Leadership as Storytelling

Leadership as Storytelling

One of a leader’s key responsibilities is to engage people into a future – a future that most likely is different than the present.  Leaders of today are responsible for leading change, not keeping things the same.

When leaders seek to influence others in an organization, they encounter resistance; this is to be expected, as the role of supervision is to keep things the same through process and efficient action.  Thus, resistance is built into the leadership/supervision model.

Where to start with initiating a change?  Storytelling.  Humans live in stories.  We are engaged by stories, make sense of the world by them, and encode memories with them.

Data can kill engagement and memory.  My own career started as a financial analyst, and I became adept at seeing patterns in data and how they could inform decisions.  People nodded politely and then didn’t change. Lots of data didn’t help.  I later learned that the data stimulated only the logical portions of the brain; research finds that people forget 90% of what they learn in 30 days.  Yikes! How can we increase engagement and memory?

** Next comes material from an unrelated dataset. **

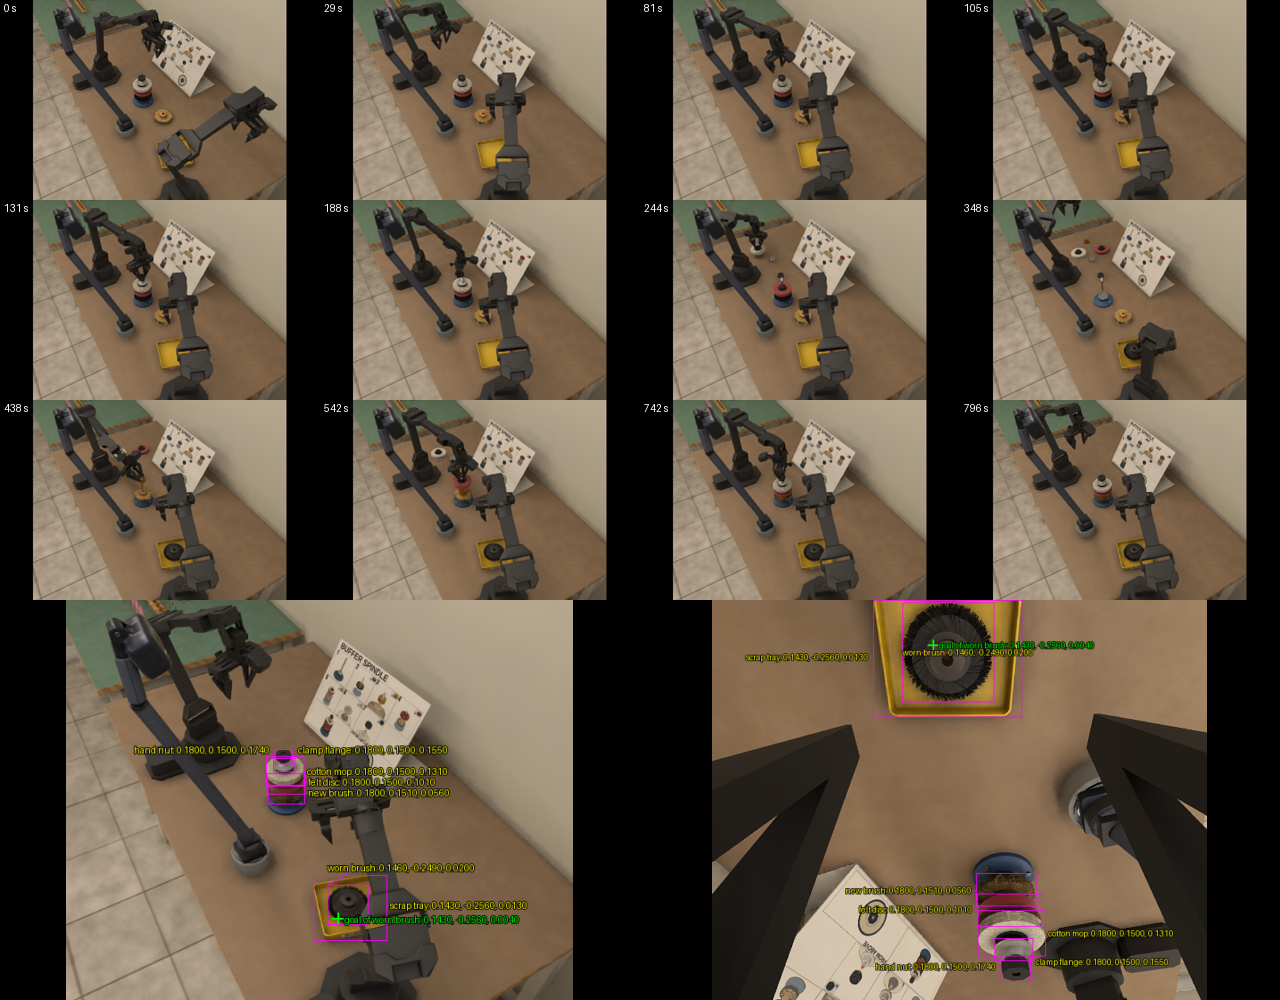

The answer is storytelling.  People recall information, initiate change, and take risks based on the emotionalcenters of the brain.  Remember, change is risk.  This is where storytelling comes into play.  Meaning is far more effective at creating memories than data. 

Effective storytelling engages people into a future. To be effective, the story must be:

  1. Short: Ten minutes or less. Research shows that after 10 minutes, attention wanes.
  2. Descriptive: Stories that include adjectives that people can relate to are more memorable.  Use varied, specific, and unique descriptors.  Saying the future will be “great” is a waste of the ten minutes; instead, create a mental image of the future.
  3. Multi-Sensory: Memories are best encoded when they stimulate many of our senses.  Judicious use of PowerPoint is helpful, if it is visually oriented to support the story; a few key data points can help, but a lot of data kills the story.  Consider the venue you tell the story as part of the sensory process.  And make it meaningful.

I could give you more tips, but the research says you will forget them in 30 days.